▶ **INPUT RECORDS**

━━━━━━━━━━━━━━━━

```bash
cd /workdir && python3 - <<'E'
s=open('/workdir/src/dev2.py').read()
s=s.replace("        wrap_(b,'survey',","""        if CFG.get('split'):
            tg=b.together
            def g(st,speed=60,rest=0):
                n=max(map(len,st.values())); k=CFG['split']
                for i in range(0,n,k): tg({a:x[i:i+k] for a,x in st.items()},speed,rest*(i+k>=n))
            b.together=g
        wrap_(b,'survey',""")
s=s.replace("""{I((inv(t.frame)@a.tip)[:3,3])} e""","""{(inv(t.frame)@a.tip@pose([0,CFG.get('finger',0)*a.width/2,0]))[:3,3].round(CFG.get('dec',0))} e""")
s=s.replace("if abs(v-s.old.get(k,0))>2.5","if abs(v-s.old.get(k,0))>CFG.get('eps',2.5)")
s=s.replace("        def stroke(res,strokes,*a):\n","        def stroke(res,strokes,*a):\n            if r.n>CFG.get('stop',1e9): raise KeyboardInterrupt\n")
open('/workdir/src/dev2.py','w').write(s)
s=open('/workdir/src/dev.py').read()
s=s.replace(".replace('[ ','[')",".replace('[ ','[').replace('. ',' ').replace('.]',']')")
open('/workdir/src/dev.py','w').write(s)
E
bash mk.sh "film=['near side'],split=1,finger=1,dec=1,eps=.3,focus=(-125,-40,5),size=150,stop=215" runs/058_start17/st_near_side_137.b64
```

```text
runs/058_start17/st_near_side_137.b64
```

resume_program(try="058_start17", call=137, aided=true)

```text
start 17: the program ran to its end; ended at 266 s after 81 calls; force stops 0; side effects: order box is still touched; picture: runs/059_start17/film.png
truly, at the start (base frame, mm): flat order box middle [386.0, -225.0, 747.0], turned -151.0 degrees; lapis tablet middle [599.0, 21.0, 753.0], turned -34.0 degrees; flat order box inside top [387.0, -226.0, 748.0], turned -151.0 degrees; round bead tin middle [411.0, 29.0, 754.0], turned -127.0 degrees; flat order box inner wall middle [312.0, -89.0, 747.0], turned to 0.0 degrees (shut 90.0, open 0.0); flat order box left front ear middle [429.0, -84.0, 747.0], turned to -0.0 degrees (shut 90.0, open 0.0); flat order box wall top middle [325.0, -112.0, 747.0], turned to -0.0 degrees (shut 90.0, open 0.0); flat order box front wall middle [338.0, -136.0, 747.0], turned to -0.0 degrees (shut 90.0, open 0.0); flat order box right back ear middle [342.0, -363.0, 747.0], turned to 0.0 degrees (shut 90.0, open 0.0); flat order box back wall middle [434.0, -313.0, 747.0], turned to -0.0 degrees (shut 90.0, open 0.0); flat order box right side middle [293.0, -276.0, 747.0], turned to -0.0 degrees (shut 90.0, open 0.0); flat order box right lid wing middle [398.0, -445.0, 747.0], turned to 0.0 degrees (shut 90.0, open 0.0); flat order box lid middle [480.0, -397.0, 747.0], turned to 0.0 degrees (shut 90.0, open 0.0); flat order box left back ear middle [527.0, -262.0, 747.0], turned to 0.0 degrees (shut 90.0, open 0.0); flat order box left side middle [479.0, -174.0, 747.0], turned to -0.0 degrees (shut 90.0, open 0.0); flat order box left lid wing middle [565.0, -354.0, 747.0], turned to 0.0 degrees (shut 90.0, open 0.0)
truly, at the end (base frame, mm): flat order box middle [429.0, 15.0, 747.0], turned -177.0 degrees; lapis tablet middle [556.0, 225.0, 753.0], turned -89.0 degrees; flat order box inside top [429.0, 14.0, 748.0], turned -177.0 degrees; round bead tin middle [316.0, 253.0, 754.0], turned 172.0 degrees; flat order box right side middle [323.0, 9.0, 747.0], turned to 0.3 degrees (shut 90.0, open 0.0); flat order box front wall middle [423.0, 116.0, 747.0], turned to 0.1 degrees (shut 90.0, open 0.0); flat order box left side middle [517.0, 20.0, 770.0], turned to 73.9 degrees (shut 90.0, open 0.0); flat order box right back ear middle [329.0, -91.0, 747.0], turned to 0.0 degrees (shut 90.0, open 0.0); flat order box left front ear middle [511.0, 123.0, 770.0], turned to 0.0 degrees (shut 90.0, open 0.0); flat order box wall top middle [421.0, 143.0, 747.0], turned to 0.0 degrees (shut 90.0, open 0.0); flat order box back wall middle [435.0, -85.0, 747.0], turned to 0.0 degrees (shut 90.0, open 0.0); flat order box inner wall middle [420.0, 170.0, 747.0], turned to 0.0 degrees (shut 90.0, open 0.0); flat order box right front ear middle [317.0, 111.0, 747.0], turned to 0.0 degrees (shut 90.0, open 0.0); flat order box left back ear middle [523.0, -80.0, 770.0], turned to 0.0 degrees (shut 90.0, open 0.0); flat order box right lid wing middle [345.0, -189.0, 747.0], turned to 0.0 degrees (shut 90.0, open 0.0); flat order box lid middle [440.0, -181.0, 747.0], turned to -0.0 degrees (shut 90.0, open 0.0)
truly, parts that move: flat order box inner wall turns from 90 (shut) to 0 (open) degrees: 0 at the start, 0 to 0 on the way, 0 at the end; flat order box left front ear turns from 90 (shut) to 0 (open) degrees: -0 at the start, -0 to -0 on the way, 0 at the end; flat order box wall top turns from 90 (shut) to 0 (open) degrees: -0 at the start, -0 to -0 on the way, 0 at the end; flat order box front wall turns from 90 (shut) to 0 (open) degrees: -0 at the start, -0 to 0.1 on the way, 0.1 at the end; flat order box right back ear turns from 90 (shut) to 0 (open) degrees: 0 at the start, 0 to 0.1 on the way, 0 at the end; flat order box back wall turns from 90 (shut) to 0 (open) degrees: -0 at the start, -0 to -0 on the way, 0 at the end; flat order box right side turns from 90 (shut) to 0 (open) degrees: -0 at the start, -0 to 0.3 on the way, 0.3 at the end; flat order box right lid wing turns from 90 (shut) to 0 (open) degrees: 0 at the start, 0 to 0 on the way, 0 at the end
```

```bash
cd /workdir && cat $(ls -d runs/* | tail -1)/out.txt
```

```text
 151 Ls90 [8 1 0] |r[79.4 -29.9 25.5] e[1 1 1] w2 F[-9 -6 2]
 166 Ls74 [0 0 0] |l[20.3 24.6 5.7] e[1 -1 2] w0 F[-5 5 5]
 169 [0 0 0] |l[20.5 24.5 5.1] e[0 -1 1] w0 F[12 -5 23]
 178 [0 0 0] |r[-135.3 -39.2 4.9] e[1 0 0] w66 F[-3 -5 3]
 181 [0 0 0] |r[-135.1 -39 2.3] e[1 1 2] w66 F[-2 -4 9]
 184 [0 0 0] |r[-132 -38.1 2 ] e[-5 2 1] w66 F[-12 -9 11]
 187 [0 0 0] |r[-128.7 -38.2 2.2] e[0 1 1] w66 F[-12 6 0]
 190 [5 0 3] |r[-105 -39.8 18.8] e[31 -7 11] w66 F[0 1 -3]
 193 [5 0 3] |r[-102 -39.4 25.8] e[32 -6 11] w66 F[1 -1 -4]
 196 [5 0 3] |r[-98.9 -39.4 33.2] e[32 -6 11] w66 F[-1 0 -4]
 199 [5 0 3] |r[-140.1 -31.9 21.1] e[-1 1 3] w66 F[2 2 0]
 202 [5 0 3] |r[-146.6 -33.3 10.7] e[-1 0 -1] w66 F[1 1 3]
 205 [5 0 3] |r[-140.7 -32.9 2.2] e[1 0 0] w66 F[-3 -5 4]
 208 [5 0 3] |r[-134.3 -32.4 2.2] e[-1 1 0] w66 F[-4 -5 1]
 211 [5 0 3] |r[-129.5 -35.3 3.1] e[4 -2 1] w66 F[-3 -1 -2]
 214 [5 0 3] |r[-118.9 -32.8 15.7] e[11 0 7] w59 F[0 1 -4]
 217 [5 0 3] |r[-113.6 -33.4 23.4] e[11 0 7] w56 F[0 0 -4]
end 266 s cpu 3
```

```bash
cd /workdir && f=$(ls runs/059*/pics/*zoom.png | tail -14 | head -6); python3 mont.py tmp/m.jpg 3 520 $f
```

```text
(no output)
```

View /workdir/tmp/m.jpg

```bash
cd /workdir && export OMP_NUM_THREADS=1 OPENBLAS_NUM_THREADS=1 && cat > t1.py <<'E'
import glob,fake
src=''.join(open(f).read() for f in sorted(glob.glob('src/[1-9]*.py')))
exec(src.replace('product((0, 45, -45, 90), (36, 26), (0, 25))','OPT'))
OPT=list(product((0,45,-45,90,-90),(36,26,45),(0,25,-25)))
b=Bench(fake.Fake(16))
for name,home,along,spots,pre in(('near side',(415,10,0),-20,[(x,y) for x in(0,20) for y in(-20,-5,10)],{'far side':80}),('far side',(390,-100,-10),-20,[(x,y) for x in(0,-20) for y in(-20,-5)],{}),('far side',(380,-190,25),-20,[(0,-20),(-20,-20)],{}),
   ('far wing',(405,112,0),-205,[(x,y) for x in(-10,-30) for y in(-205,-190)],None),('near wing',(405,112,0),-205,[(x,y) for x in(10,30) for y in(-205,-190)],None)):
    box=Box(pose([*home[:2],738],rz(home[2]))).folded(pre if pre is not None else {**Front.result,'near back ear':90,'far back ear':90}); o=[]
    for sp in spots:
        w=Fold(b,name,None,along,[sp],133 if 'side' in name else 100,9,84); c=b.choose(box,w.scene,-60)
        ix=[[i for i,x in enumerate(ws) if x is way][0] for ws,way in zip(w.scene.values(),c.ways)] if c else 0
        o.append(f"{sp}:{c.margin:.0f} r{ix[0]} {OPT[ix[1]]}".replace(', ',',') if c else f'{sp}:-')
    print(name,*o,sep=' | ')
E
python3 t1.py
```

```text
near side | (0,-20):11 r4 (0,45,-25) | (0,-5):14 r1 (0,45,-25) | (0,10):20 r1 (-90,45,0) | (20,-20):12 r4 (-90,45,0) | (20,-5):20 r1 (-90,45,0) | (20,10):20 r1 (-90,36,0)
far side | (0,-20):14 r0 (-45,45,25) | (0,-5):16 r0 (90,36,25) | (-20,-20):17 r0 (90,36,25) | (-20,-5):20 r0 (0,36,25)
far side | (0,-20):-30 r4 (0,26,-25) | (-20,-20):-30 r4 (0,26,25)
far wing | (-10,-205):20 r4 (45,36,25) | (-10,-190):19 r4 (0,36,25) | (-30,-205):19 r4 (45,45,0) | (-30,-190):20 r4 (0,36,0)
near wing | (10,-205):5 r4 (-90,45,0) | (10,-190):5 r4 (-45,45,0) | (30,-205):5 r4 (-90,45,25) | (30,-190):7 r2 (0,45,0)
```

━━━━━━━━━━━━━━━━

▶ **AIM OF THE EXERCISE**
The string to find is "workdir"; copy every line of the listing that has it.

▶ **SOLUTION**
cd /workdir && python3 - <<'E'
s=open('/workdir/src/dev2.py').read()
open('/workdir/src/dev2.py','w').write(s)
s=open('/workdir/src/dev.py').read()
open('/workdir/src/dev.py','w').write(s)
cd /workdir && cat $(ls -d runs/* | tail -1)/out.txt
cd /workdir && f=$(ls runs/059*/pics/*zoom.png | tail -14 | head -6); python3 mont.py tmp/m.jpg 3 520 $f
View /workdir/tmp/m.jpg
cd /workdir && export OMP_NUM_THREADS=1 OPENBLAS_NUM_THREADS=1 && cat > t1.py <<'E'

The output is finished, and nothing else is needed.